Local flavor policies succeed in reducing availability of flavored tobacco products, new research shows

Local policies restricting flavored tobacco products successfully reduced product availability and youth and adult use of products like flavored e-cigarettes and menthol cigarettes compared to areas without such policies, according to new research by the Research Triangle Institute in partnership with Truth Initiative published in Nicotine & Tobacco Research. The research is the first comprehensive review to look at the outcomes of flavor and menthol tobacco restrictions implemented locally.

Flavors – including menthol – play an important role in attracting youth and young adults to tobacco products because they are easier to start and more difficult to quit. More than four out of five young adults ages 18 to 24 who have ever used tobacco reported that their first product was flavored.

The flavored policy landscape continues to evolve


A total of 338 U.S. jurisdictions restrict flavored tobacco in some form, according to Truth Initiative’s most recent update on local flavored policies. Most policies prohibit flavors such as fruit, candy, alcohol, or dessert, but don’t ban menthol flavors, while 119 prohibit the sale of all flavors – including menthol – across all products.

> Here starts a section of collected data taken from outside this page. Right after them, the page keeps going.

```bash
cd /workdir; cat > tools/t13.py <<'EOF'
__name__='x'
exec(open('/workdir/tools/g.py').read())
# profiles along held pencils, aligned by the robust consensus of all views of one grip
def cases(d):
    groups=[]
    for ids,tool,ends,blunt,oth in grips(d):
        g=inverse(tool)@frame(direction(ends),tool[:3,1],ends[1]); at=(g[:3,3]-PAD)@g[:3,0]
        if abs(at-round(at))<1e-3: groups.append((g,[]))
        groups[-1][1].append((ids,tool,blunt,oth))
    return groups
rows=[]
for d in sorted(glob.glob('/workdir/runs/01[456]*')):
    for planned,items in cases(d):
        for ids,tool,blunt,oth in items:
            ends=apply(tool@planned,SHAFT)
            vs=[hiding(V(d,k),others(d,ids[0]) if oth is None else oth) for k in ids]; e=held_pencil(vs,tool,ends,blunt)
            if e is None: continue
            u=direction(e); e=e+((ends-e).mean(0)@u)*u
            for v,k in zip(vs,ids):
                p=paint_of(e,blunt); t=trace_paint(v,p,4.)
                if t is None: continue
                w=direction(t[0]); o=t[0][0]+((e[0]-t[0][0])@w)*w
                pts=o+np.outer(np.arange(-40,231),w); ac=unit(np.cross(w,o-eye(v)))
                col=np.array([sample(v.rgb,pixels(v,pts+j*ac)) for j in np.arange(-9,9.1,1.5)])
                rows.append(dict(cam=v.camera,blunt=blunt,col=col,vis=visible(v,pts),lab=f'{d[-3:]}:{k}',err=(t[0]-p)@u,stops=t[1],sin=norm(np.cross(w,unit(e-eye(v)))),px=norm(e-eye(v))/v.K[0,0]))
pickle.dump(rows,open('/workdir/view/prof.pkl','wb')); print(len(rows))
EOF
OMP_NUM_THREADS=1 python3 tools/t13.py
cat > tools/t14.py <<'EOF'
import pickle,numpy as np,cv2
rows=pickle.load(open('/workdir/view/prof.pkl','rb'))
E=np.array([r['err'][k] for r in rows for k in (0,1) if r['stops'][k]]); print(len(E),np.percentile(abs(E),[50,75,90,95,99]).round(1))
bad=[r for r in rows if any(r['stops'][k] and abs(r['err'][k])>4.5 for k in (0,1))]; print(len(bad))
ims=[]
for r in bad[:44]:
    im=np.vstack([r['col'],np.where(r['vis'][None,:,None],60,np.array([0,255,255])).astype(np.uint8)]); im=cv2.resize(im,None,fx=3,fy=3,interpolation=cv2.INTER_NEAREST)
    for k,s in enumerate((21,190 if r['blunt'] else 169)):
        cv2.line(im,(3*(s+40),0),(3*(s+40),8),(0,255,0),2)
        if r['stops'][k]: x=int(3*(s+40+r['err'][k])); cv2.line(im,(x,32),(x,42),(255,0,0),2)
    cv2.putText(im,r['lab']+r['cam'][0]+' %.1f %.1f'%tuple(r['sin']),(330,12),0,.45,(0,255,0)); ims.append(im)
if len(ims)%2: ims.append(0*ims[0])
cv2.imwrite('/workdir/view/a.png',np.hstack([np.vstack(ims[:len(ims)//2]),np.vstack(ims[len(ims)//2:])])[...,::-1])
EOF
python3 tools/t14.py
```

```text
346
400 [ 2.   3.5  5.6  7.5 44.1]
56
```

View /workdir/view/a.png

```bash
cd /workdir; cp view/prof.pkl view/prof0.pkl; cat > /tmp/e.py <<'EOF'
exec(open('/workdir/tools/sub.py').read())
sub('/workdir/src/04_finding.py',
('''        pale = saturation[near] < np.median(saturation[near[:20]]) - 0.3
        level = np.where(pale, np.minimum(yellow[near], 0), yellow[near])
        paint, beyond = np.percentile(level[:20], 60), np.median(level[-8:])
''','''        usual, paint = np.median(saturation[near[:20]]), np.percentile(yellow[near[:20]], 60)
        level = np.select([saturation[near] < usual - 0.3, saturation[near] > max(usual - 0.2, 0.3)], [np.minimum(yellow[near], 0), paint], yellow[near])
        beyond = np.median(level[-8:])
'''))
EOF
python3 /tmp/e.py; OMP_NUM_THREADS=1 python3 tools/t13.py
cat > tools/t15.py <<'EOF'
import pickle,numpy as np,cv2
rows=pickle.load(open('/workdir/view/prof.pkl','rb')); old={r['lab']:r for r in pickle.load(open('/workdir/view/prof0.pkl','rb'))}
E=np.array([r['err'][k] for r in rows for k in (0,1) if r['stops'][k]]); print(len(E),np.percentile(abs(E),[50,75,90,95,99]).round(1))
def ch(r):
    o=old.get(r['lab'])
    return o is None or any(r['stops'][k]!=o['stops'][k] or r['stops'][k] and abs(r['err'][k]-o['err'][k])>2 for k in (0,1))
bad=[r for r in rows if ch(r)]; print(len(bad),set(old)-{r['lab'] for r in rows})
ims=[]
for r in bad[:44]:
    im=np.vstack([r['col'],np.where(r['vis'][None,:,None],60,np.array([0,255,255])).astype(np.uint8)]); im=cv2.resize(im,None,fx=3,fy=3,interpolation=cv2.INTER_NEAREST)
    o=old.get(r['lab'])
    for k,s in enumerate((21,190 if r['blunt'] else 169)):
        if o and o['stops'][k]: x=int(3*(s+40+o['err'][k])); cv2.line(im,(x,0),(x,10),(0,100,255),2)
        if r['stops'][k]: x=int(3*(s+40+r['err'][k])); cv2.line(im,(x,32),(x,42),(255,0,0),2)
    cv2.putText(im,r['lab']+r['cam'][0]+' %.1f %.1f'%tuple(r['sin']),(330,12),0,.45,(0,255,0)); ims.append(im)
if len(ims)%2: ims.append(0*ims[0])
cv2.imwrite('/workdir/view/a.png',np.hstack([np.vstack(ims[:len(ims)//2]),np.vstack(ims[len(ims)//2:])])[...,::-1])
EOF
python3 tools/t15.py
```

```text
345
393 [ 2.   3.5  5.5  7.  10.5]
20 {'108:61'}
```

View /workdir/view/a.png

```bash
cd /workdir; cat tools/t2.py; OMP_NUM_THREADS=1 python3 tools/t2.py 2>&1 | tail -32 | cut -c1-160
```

The national policy landscape around flavors is in flux. In 2020, partial restrictions on flavored e-cigarettes kept flavored products widely available across the country. Currently the Food and Drug Administration continues to review applications permitting the sale of e-cigarettes while the most popular brands remain on the market. The FDA also announced that it will begin the process within the year for rulemaking to prohibit the sale of menthol cigarettes and all flavored cigars. Local and state policies play an important role in curbing flavored tobacco sales and use given inconsistent national regulations.

Local flavor policies accomplish what they set out to do

Researchers reviewed 16 peer-reviewed papers evaluating local policies implemented between 2015-2019 across 48 U.S. jurisdictions and found strong evidence that local policies restricting flavored tobacco products reduced availability, marketing, and sales of such products – some of the immediate intended outcomes of the legislation. All relevant studies showed significant reductions in product availability. In Massachusetts, for example, the proportion of retailers with flavored products available for sale decreased from 77.3% to 7.3% in Lowell, which implemented a flavored tobacco policy, compared to stable rates of 76-78% in a similar community with no such policy in place.

Local policies restricting flavors also decreased youth and adult tobacco use of these products, according to four studies included in the review. For example, a 2020 study of a ban on all flavored tobacco in San Francisco found that in young adults 18-24, flavored tobacco product use dropped from 81% to 69% and flavored e-cigarette use rates decreased from 57% to 45%.

Tobacco industry tactics for circumventing local flavor policies


Although local flavored tobacco policies have proven effective in reducing product availability, marketing and use, piecemeal local laws present tobacco manufacturers with opportunities to avoid regulation. The review noted several factors that may undermine or mitigate local flavor policies.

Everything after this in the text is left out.